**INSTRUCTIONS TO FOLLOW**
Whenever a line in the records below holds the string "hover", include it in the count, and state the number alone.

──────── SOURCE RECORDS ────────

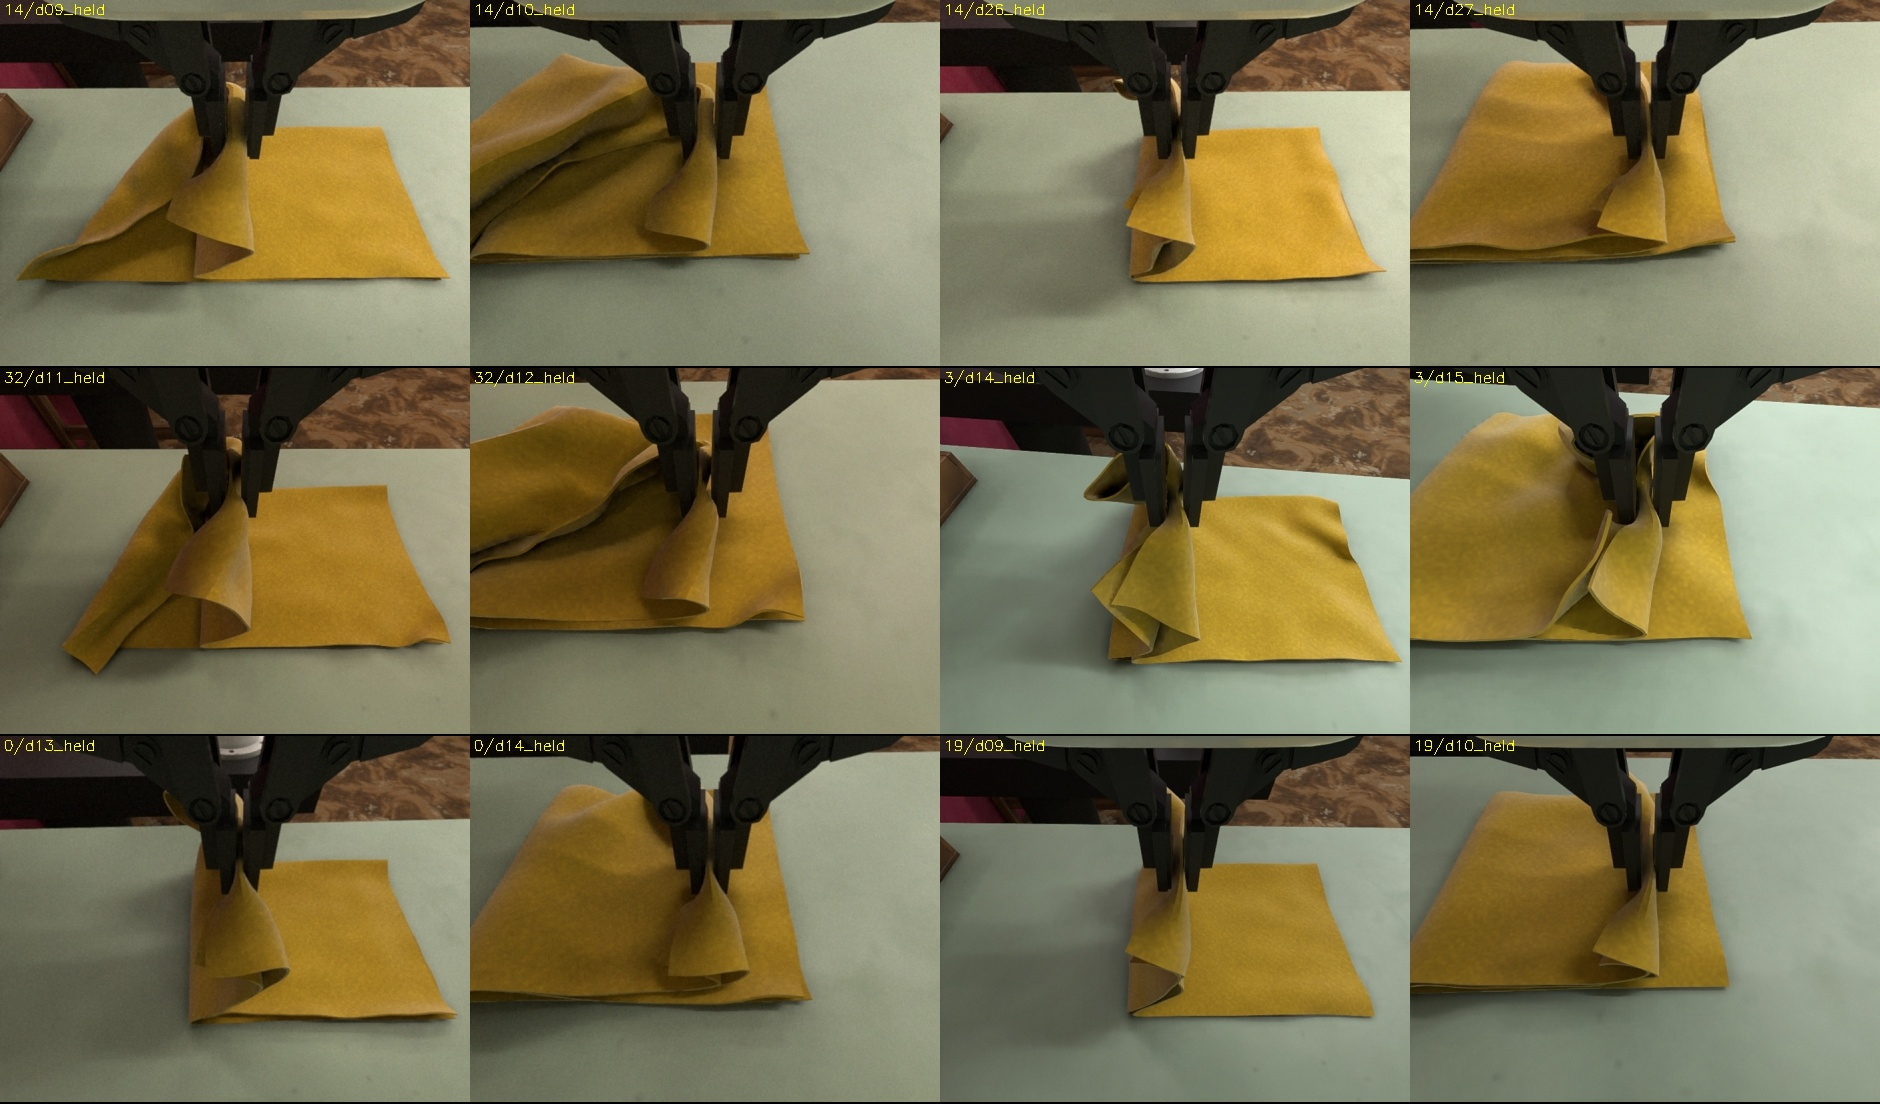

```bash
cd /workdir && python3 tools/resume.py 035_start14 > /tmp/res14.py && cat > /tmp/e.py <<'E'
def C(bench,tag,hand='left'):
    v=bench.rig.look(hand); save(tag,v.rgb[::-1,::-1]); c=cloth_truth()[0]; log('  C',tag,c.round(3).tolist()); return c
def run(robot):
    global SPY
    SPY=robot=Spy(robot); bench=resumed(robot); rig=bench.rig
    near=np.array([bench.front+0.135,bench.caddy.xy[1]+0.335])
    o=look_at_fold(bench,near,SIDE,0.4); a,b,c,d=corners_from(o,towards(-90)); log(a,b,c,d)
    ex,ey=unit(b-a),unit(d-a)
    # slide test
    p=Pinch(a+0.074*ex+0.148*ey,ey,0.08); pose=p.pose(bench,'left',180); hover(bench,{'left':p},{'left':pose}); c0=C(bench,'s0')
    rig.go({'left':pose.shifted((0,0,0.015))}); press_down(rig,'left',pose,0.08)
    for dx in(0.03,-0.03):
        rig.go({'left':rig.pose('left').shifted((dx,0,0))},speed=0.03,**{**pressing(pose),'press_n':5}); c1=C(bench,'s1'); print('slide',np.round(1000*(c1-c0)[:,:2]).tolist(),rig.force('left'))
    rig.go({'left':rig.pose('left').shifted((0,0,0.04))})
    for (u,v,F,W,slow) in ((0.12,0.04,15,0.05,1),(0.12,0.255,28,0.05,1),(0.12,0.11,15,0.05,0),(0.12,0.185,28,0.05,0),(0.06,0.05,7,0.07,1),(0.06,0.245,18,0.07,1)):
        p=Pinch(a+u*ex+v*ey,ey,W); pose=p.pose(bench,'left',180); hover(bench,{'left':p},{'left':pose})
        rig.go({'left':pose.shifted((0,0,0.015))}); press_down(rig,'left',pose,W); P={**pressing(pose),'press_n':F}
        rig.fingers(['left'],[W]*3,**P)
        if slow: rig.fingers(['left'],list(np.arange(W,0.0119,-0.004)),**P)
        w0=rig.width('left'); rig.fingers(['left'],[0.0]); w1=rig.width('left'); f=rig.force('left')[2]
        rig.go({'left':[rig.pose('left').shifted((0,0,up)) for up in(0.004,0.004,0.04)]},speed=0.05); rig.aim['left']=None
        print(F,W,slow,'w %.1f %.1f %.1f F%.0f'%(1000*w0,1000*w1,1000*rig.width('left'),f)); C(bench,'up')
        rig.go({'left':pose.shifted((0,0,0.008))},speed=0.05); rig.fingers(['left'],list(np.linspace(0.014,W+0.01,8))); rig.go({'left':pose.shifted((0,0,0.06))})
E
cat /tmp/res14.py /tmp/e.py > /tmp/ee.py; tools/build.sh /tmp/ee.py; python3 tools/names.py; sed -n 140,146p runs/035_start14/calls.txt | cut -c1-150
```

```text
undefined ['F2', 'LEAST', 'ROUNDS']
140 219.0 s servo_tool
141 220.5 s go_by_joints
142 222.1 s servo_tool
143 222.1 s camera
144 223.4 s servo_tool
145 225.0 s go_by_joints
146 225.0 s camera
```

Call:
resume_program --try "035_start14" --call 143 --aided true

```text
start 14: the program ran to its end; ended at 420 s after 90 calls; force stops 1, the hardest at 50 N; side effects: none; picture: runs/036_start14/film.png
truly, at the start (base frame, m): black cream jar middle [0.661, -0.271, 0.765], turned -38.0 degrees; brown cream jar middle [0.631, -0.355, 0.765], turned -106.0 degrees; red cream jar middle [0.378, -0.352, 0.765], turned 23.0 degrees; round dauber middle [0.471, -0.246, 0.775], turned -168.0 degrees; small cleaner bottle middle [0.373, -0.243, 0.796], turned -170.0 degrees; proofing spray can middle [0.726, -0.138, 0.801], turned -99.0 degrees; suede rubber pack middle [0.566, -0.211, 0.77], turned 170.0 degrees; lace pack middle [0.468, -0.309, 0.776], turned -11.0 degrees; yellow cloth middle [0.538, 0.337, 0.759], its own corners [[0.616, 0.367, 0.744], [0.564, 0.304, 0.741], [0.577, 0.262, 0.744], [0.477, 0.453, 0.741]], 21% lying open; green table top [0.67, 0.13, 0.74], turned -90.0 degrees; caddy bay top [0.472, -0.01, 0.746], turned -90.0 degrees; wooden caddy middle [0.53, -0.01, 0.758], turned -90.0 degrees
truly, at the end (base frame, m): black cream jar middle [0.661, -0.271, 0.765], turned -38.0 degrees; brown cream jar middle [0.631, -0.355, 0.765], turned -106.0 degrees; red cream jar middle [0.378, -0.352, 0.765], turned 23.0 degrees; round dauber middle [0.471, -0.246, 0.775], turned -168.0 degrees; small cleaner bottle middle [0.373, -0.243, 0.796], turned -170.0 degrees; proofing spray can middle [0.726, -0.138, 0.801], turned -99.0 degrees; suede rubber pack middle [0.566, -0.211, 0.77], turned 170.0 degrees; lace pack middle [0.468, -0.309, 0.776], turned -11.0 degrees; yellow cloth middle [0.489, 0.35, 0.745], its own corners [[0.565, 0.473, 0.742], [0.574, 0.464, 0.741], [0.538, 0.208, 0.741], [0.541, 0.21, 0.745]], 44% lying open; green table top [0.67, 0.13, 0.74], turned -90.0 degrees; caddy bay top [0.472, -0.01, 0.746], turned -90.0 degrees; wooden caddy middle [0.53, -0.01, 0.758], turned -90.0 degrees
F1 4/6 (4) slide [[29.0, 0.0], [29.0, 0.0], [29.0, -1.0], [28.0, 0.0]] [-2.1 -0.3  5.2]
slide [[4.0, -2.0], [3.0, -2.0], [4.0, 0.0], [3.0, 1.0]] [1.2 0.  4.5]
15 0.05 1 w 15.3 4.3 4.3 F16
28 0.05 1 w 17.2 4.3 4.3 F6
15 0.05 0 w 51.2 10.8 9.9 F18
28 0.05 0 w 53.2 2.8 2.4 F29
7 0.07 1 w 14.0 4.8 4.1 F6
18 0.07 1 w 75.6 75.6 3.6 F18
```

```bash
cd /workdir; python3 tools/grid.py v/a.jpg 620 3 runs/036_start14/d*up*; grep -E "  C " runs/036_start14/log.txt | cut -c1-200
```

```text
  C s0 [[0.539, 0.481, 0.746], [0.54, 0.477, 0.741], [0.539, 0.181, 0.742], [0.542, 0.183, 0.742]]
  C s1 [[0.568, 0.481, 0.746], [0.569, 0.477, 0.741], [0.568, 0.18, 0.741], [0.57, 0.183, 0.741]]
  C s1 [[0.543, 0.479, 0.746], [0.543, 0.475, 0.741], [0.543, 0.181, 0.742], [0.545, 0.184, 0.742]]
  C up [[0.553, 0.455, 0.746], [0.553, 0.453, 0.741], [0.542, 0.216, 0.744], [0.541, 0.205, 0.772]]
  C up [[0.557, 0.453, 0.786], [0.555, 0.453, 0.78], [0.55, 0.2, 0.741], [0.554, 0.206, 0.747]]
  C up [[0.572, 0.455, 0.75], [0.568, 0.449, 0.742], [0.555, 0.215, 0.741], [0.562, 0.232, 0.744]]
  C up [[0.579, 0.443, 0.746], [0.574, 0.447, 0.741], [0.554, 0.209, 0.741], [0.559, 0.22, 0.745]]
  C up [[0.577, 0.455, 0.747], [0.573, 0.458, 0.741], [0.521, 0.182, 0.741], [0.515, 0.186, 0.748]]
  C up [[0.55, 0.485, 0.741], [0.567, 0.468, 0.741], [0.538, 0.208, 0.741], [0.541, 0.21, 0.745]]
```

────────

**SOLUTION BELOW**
2